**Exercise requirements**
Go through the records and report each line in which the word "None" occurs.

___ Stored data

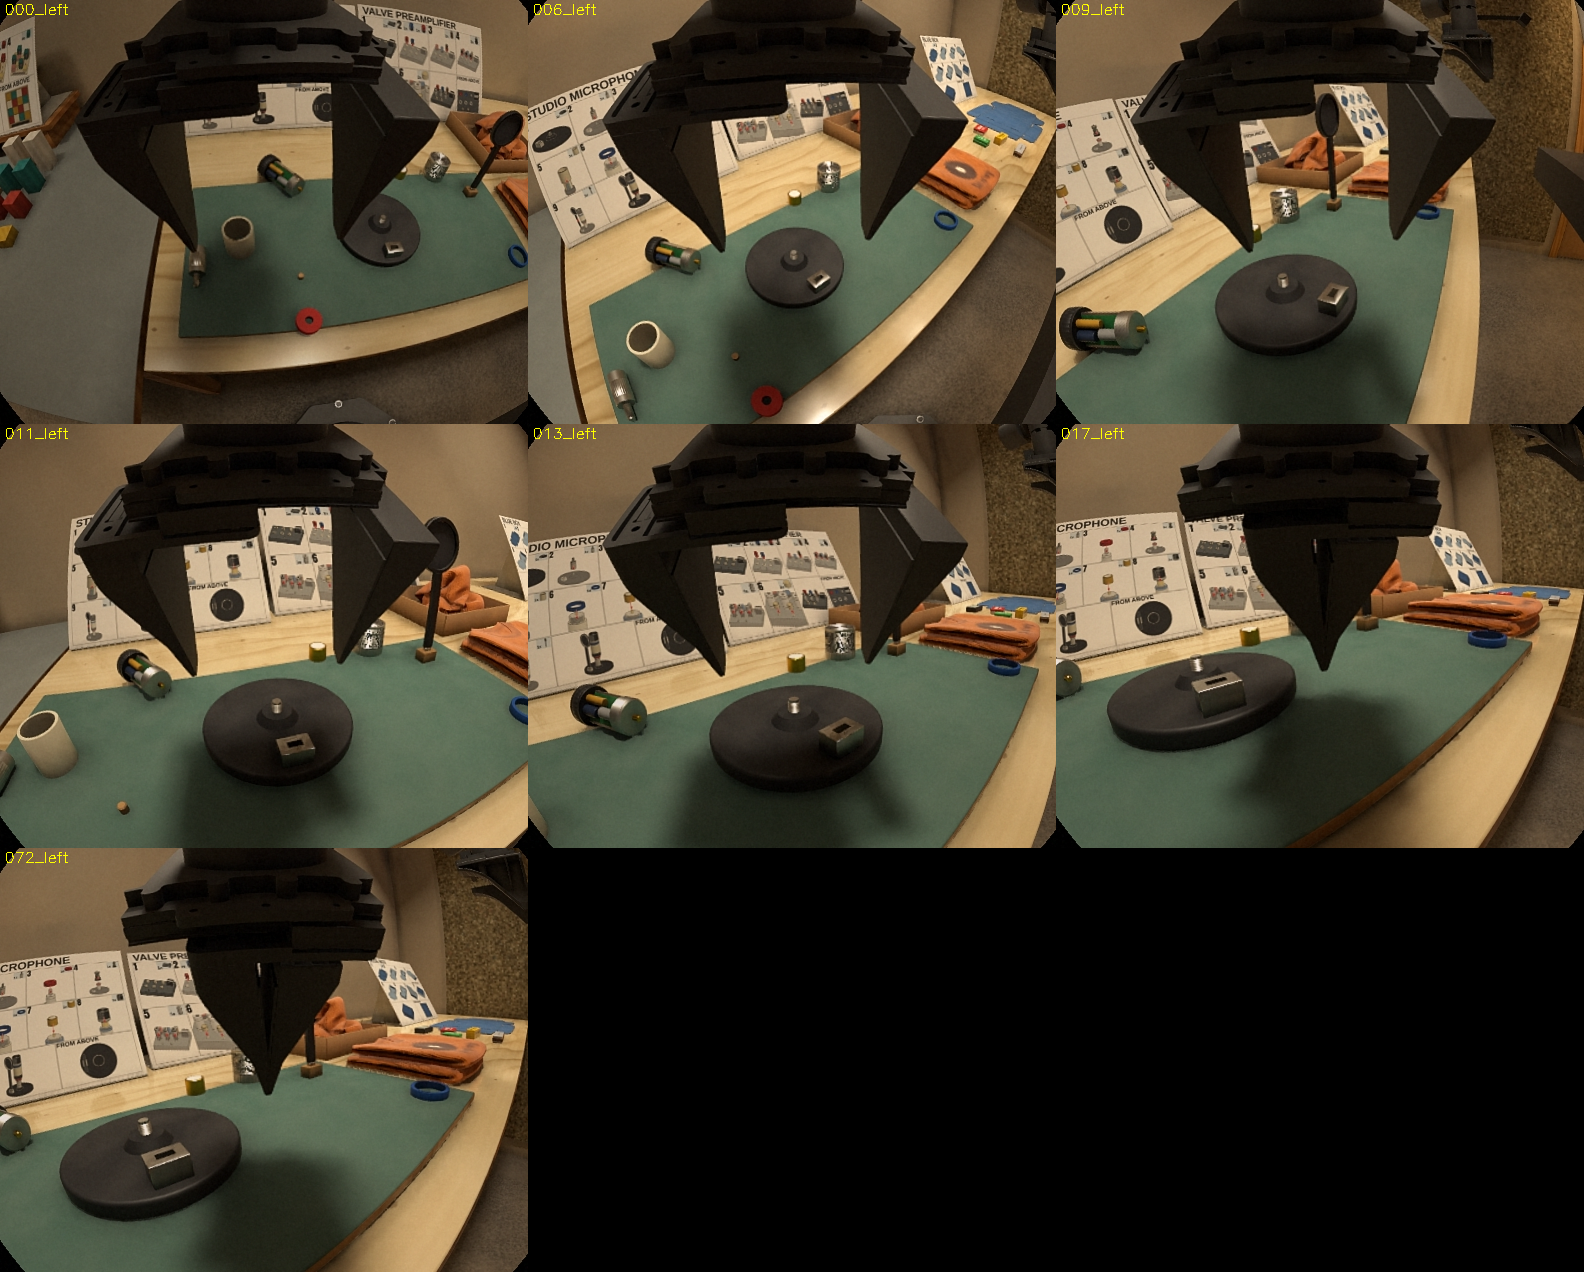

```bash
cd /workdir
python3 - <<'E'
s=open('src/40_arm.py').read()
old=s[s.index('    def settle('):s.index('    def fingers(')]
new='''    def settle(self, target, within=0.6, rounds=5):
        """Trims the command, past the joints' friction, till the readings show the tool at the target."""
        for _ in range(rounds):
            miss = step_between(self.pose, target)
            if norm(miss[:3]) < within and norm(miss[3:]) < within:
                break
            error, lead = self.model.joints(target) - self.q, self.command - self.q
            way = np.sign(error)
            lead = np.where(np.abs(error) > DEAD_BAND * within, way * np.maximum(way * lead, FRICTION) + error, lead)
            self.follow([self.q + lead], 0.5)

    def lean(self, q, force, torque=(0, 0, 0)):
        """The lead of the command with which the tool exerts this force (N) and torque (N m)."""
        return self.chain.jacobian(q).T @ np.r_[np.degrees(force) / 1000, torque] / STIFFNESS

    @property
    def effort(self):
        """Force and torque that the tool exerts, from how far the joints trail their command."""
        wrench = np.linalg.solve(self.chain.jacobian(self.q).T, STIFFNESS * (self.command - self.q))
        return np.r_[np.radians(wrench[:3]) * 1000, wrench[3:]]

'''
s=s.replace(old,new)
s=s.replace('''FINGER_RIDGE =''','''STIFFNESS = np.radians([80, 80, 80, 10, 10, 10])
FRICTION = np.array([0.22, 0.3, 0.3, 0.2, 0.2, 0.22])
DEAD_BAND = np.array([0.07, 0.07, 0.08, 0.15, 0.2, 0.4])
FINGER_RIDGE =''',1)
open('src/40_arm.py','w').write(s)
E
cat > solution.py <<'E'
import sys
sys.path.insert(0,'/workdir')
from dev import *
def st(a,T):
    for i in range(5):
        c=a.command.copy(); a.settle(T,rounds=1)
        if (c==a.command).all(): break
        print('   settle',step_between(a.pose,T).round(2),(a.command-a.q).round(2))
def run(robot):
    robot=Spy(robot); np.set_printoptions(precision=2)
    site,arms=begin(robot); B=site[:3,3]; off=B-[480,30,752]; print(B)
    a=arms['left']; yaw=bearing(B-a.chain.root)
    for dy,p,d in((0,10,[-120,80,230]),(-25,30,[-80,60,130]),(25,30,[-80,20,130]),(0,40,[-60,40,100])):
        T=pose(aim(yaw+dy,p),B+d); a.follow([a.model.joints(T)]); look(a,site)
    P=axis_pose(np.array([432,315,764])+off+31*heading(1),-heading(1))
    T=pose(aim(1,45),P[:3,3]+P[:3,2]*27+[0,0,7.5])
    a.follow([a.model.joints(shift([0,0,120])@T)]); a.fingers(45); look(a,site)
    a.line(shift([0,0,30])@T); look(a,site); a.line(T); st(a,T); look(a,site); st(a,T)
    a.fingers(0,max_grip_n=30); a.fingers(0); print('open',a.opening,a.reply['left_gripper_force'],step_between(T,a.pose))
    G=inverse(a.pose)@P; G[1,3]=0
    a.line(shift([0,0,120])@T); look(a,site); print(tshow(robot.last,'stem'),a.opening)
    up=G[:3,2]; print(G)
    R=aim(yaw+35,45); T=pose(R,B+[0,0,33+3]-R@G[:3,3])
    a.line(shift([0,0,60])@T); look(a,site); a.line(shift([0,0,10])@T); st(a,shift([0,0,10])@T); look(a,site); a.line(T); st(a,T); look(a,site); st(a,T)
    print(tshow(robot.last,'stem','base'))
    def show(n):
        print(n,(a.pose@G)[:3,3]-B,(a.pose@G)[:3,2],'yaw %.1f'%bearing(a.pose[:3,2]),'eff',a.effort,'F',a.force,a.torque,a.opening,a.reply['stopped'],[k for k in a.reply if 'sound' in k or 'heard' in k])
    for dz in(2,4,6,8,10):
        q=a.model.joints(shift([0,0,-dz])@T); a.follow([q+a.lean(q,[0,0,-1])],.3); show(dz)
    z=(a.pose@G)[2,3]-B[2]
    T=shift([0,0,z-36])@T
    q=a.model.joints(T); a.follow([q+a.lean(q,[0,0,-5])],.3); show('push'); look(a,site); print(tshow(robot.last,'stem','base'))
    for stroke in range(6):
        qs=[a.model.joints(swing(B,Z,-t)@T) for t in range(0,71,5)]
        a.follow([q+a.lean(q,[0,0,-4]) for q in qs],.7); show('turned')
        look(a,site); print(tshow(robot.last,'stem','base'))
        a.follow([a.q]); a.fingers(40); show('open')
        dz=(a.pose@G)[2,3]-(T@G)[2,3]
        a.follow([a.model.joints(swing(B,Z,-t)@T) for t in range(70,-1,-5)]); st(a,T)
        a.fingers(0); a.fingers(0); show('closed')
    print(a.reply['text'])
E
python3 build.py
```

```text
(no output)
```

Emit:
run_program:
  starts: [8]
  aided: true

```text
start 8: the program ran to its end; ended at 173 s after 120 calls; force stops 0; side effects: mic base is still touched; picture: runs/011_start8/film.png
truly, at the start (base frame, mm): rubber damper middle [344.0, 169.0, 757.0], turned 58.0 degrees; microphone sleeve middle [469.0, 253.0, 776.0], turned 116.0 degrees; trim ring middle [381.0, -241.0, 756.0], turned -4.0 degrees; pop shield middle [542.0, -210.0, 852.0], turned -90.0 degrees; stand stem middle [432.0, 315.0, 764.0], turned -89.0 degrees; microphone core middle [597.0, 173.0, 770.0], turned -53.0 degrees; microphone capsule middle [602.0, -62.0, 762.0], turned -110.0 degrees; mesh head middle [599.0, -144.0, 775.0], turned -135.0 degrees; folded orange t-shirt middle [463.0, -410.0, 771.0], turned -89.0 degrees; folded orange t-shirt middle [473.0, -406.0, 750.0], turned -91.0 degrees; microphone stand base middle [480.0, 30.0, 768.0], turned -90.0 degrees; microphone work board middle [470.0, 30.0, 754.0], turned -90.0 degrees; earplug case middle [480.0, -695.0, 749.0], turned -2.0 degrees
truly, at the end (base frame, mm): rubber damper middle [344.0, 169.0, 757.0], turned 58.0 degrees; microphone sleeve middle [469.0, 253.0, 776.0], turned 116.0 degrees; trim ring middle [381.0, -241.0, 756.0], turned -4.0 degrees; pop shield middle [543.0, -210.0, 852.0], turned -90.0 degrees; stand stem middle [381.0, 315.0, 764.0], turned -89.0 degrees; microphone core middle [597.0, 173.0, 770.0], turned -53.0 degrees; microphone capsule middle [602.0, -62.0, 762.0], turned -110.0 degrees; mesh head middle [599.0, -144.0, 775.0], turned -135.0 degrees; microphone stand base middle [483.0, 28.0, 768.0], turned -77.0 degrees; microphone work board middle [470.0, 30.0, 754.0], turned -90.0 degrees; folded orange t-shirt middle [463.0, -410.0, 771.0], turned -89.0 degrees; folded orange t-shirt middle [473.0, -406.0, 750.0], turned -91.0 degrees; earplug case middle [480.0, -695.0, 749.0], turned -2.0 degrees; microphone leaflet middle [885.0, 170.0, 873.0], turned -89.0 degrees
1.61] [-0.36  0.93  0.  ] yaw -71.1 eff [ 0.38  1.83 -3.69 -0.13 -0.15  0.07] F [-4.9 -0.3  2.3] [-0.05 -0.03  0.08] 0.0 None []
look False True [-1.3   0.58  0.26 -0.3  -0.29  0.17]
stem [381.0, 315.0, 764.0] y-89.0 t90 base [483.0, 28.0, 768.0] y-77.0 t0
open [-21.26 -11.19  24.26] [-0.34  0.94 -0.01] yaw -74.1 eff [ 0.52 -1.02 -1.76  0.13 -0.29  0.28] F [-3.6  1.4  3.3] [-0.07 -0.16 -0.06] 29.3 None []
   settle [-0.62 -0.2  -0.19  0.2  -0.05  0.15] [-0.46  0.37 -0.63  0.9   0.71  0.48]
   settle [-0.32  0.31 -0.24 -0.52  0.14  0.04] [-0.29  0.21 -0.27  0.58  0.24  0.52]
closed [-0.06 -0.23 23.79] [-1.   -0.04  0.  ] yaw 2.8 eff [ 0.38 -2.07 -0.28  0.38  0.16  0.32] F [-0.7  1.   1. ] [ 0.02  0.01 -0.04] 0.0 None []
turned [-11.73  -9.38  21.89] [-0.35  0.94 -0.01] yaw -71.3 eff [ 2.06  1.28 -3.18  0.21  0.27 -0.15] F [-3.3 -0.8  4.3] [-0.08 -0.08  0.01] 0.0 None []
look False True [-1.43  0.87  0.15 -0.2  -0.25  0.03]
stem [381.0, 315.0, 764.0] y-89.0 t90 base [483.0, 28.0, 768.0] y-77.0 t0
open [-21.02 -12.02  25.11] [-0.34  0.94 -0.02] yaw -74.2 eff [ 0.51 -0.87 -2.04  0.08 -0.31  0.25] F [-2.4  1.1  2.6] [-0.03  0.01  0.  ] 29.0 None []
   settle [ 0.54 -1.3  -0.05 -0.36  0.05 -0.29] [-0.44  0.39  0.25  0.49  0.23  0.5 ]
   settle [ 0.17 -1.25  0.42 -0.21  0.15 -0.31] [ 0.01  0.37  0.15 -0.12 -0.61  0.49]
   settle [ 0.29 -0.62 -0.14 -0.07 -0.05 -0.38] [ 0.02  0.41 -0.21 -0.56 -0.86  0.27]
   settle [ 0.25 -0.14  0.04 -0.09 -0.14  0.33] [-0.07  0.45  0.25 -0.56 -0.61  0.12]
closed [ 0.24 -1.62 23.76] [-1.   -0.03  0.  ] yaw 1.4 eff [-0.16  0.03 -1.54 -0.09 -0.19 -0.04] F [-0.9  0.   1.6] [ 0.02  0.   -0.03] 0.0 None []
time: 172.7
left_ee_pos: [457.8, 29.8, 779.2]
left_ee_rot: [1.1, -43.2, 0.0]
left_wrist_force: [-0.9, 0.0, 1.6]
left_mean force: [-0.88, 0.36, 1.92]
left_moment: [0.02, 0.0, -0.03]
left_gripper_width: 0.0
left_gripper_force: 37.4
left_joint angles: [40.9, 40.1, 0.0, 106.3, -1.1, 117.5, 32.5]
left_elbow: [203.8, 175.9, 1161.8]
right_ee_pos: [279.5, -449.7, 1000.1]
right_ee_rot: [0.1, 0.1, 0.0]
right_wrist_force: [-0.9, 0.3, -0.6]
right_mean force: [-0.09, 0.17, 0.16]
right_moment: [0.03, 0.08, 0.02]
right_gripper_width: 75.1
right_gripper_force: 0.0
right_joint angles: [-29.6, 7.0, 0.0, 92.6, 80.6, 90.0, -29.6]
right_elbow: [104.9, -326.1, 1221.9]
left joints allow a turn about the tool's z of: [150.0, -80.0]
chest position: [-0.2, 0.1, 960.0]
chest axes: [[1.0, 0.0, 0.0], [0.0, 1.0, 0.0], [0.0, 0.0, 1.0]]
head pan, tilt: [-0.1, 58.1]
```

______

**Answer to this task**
1.61] [-0.36  0.93  0.  ] yaw -71.1 eff [ 0.38  1.83 -3.69 -0.13 -0.15  0.07] F [-4.9 -0.3  2.3] [-0.05 -0.03  0.08] 0.0 None []
open [-21.26 -11.19  24.26] [-0.34  0.94 -0.01] yaw -74.1 eff [ 0.52 -1.02 -1.76  0.13 -0.29  0.28] F [-3.6  1.4  3.3] [-0.07 -0.16 -0.06] 29.3 None []
closed [-0.06 -0.23 23.79] [-1.   -0.04  0.  ] yaw 2.8 eff [ 0.38 -2.07 -0.28  0.38  0.16  0.32] F [-0.7  1.   1. ] [ 0.02  0.01 -0.04] 0.0 None []
turned [-11.73  -9.38  21.89] [-0.35  0.94 -0.01] yaw -71.3 eff [ 2.06  1.28 -3.18  0.21  0.27 -0.15] F [-3.3 -0.8  4.3] [-0.08 -0.08  0.01] 0.0 None []
open [-21.02 -12.02  25.11] [-0.34  0.94 -0.02] yaw -74.2 eff [ 0.51 -0.87 -2.04  0.08 -0.31  0.25] F [-2.4  1.1  2.6] [-0.03  0.01  0.  ] 29.0 None []
closed [ 0.24 -1.62 23.76] [-1.   -0.03  0.  ] yaw 1.4 eff [-0.16  0.03 -1.54 -0.09 -0.19 -0.04] F [-0.9  0.   1.6] [ 0.02  0.   -0.03] 0.0 None []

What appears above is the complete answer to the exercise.